Yes, I can give you some examples. I was told I could not have children. I firmly believed that I would always have three, a boy, a girl and another boy in that order. I saw it, I believed it. So when I was told the 'news' I was pretty devastated but I did not stop believing and I had all three in that order.

My ex husband and I found a house. It was vacant. I loved the land. The house was nothing... I wanted to move there badly...I wanted to be in the country. I used to go and sit and start little campfires and believed it as mine. Well, we got the house...but years later I filed for divorce and I was absolutely heartsick at the thought of moving away from that land. Devastated really. I was so grief stricken that I did not want to even look out my windows. But spring came and time to mow and I was thinking how I did not want to leave and in my mind I heard a booming voice (it was too lol) THIS IS YOUR LAND...and I got all excited and thought yes! this is my land...then sorrow fell over me again and I thought yeah, mine AND the bank's...I really could not see how I could afford the mortgage on my own. :-( Then I heard it again "NO! THIS IS YOUR LAND!" to this day I never know where that came from...my mind? higher self?? but I felt elated...and I fought for this land...the lawyers and court thought I was a fool and pretty much told me so...long story short (sort of)...my ex reconnected with his first love whose husband surprisingly died a few months after I filed for divorce making her free...they reconnected and she encouraged him to pay off the house and sign it over to me. Wow...my ex is vile to say the least. There would have been NO way he would have done that...but due to this woman he did (she then died about six months after they moved in together)...
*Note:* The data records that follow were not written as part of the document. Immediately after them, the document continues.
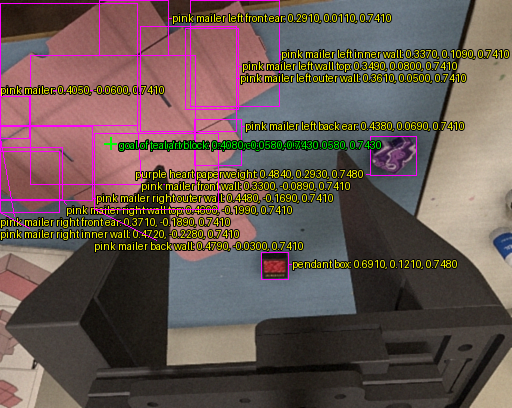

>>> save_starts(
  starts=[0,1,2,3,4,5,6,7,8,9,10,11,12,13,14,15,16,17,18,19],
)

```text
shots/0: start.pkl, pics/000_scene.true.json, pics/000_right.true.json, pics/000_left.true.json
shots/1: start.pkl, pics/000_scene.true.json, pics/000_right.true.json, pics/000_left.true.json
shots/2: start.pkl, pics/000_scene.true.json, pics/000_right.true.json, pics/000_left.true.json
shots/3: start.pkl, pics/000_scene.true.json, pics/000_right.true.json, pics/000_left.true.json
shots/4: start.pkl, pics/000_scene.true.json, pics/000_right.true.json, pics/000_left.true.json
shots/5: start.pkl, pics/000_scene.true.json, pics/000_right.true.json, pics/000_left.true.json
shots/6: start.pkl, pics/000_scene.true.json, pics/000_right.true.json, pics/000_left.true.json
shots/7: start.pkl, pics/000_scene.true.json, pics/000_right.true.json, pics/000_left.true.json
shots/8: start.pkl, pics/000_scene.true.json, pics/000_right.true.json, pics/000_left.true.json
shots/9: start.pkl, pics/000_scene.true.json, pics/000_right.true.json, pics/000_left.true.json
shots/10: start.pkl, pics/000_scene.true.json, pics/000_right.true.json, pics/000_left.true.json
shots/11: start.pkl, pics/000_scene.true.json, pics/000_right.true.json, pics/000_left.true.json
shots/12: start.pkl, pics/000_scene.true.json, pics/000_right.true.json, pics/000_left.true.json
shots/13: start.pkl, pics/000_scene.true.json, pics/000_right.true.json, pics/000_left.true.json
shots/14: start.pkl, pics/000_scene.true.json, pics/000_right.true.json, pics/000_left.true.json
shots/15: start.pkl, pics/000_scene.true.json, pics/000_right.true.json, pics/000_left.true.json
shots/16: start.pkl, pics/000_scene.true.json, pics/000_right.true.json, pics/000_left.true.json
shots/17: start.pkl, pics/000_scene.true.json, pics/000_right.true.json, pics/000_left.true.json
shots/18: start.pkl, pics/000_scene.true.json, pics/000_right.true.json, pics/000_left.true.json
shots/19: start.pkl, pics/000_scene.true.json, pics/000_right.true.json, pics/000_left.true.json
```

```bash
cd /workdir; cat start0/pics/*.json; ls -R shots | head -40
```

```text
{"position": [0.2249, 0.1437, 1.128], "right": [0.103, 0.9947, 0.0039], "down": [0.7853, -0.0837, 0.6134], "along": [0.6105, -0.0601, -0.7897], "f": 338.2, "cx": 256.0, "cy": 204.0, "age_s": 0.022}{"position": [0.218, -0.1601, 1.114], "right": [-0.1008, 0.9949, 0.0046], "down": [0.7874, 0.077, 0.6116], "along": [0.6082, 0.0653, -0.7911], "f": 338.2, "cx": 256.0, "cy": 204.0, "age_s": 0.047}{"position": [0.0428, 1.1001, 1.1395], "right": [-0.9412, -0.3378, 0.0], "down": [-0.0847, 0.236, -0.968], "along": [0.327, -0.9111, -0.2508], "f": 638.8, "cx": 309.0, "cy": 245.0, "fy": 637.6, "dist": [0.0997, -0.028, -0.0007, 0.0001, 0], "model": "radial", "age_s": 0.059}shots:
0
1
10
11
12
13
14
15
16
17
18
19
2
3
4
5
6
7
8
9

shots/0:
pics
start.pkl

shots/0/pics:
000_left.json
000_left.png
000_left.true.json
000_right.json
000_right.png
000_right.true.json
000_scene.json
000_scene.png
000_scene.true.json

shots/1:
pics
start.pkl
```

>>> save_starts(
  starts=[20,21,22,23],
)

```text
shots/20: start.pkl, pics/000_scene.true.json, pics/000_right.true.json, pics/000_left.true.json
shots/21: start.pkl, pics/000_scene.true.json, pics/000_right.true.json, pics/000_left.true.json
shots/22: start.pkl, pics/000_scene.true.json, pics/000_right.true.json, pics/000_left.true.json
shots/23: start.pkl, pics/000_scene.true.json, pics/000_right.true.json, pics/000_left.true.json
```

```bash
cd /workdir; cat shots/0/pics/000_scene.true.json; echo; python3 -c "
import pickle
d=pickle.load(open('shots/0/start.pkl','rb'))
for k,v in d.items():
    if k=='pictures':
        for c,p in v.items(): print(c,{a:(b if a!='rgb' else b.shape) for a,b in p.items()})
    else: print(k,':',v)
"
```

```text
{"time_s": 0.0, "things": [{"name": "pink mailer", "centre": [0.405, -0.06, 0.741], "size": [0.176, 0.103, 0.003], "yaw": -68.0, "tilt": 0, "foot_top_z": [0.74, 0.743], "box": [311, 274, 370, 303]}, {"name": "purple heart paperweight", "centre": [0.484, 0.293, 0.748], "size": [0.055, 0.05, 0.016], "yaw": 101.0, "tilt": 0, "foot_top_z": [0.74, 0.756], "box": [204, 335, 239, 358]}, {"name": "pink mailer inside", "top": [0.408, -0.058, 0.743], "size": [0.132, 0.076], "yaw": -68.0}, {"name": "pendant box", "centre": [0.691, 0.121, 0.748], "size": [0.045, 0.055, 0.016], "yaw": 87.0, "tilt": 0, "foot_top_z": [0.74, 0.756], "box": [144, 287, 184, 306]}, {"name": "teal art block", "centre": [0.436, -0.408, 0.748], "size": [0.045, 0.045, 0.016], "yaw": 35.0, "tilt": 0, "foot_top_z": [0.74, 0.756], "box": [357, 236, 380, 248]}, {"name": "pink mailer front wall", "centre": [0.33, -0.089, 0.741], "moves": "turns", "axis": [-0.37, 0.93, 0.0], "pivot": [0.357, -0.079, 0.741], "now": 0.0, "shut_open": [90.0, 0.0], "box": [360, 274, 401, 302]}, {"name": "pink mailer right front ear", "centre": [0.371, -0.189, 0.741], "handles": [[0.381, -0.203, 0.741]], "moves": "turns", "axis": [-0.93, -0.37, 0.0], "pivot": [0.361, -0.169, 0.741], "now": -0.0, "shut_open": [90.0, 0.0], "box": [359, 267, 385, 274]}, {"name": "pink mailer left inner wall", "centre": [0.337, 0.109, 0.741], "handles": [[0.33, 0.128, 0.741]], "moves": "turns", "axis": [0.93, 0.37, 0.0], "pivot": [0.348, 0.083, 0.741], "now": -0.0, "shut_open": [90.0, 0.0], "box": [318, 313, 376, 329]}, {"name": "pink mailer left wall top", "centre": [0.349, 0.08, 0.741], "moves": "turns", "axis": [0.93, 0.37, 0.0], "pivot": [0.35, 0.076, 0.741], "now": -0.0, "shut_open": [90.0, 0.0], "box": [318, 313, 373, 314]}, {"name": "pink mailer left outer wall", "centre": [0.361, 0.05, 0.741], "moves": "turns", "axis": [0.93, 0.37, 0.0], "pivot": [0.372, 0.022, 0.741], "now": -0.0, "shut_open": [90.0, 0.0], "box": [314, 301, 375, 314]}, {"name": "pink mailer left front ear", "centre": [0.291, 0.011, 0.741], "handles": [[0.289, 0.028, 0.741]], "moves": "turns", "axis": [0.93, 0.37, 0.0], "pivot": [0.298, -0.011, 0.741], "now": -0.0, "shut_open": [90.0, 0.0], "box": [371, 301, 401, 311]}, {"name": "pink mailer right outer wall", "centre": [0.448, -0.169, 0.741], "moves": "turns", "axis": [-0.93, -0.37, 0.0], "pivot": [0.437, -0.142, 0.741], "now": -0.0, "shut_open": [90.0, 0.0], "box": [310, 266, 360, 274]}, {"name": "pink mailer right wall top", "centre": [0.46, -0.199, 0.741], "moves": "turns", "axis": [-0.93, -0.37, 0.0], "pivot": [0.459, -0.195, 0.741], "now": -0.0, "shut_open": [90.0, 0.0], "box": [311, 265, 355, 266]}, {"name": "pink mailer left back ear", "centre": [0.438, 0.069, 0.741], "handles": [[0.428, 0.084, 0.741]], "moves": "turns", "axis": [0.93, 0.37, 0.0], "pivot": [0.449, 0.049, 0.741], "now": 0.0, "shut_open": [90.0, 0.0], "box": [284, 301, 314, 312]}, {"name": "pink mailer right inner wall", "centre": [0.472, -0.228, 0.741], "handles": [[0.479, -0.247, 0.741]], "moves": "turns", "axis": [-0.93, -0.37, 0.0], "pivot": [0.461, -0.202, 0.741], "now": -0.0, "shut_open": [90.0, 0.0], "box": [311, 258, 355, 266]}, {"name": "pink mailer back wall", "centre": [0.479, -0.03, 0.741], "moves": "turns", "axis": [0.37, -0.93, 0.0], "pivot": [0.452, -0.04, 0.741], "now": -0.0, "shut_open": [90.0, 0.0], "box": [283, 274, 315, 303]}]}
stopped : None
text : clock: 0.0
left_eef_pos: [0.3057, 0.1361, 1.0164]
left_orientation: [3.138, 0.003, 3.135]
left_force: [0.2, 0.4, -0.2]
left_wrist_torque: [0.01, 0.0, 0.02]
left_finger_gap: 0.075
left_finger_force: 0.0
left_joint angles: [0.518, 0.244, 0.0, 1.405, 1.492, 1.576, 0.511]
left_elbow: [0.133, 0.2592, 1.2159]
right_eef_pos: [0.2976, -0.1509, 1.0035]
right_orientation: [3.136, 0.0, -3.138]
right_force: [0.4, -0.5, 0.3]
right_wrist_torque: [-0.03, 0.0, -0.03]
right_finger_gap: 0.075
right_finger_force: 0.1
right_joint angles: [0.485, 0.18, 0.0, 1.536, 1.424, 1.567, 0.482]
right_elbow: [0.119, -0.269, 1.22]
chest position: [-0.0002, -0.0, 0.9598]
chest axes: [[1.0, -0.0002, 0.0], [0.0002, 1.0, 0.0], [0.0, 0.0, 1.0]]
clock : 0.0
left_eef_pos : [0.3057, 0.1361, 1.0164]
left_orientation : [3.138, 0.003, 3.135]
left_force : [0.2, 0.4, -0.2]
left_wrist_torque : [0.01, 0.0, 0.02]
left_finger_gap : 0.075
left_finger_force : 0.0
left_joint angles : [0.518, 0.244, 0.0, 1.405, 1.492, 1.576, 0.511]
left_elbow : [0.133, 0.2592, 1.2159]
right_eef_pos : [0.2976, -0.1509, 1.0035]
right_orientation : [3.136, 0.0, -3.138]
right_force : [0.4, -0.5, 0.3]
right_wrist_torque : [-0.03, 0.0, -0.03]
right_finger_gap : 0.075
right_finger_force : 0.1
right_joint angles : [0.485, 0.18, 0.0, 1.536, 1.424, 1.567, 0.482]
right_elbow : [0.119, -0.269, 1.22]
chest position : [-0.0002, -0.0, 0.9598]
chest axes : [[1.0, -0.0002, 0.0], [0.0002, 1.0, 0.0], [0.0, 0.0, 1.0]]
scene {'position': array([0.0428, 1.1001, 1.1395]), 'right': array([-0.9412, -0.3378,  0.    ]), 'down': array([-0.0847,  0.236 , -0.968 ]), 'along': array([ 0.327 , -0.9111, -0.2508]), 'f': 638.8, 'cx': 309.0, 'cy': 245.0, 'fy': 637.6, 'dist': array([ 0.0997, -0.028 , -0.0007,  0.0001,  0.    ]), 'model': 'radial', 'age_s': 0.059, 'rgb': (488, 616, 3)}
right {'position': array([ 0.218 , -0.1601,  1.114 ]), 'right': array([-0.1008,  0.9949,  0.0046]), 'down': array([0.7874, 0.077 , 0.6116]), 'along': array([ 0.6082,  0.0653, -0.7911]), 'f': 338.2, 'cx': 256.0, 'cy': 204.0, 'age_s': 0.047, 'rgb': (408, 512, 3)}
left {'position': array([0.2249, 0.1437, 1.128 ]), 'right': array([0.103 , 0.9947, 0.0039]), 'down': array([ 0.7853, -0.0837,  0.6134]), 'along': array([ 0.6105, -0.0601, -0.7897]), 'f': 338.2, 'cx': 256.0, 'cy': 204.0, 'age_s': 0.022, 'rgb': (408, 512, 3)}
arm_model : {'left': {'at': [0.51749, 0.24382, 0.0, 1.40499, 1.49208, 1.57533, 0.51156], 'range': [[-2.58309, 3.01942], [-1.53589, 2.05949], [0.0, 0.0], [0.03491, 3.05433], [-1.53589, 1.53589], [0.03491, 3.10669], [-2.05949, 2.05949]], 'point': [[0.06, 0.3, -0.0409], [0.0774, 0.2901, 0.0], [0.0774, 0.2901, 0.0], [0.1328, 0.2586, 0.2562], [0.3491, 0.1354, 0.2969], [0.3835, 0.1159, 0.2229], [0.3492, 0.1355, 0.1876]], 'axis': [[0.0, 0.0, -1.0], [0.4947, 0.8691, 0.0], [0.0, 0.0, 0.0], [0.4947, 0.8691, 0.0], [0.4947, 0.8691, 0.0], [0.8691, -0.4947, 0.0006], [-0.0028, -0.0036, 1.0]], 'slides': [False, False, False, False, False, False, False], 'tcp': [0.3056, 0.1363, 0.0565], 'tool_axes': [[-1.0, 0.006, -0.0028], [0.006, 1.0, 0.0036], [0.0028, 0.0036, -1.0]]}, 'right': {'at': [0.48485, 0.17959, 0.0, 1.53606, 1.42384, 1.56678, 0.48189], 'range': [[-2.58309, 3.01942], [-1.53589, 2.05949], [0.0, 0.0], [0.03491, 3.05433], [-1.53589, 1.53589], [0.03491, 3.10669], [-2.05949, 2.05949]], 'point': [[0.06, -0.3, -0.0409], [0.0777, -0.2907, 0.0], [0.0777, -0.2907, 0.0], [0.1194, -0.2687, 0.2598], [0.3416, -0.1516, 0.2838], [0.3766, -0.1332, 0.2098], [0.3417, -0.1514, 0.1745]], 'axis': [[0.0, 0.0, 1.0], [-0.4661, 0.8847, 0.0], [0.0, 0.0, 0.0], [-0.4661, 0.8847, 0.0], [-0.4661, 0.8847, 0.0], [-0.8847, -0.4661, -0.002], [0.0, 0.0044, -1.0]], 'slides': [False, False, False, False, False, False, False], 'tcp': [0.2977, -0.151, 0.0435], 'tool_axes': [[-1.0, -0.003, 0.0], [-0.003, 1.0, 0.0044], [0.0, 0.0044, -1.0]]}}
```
Another and this one I will say be careful what you wish for......it was something I never thought would work out for my favor but did and came with all kinds of issues and omgosh...I'm still dealing with the aftermath... this one has to deal with a person I dreamed of and saw before he was even born...and to this day boggles my mind how life or universe moved things around for us to meet and when I did, NO way did I think there was any hope...I knew him moment I saw him...we ended up together but wow, with a whole LOT OF BAGGAGE AND DRAMA...and now after all that it's done and I scratch my head and wonder what the heck was that all about???

But also negative things in my life seemed to perpetuate for years on end because I was so miserable (marriage) and I felt trapped, stuck...and the more I felt it, the worse it got...

Oh! and the most recent...my son and his wife tried for 5 years to have kids...nothing. Treatments, failed... all heart wrenching...The first time they got pregnant, my DIL was so thrilled she gave me a frame for my soon to be grandchild and in the frame they had You're going to be a grandma! Well, the pregnancy didn't last :-( and so they tried and tried with no luck...I said I am NOT going to put this away. I'm keeping it up because I am going to be a grandmother to your baby! Very last try...(invitro)...finally worked and I have a 4 month old grandson now :-)

LOL, Lorelyn...I tell my son that...I talk to him about LOA...he wants to be a doctor...I said it's not going to happen with you doing NOTHING! He is studying for his MCATs... but I tell him he's only got an associates and a bachelors under his belt and for the needed prerequisites to get into a med school but now he has to job shadow a doctor...get the recommendation letters, pass the MCATS with a HIGH score, apply, apply, apply...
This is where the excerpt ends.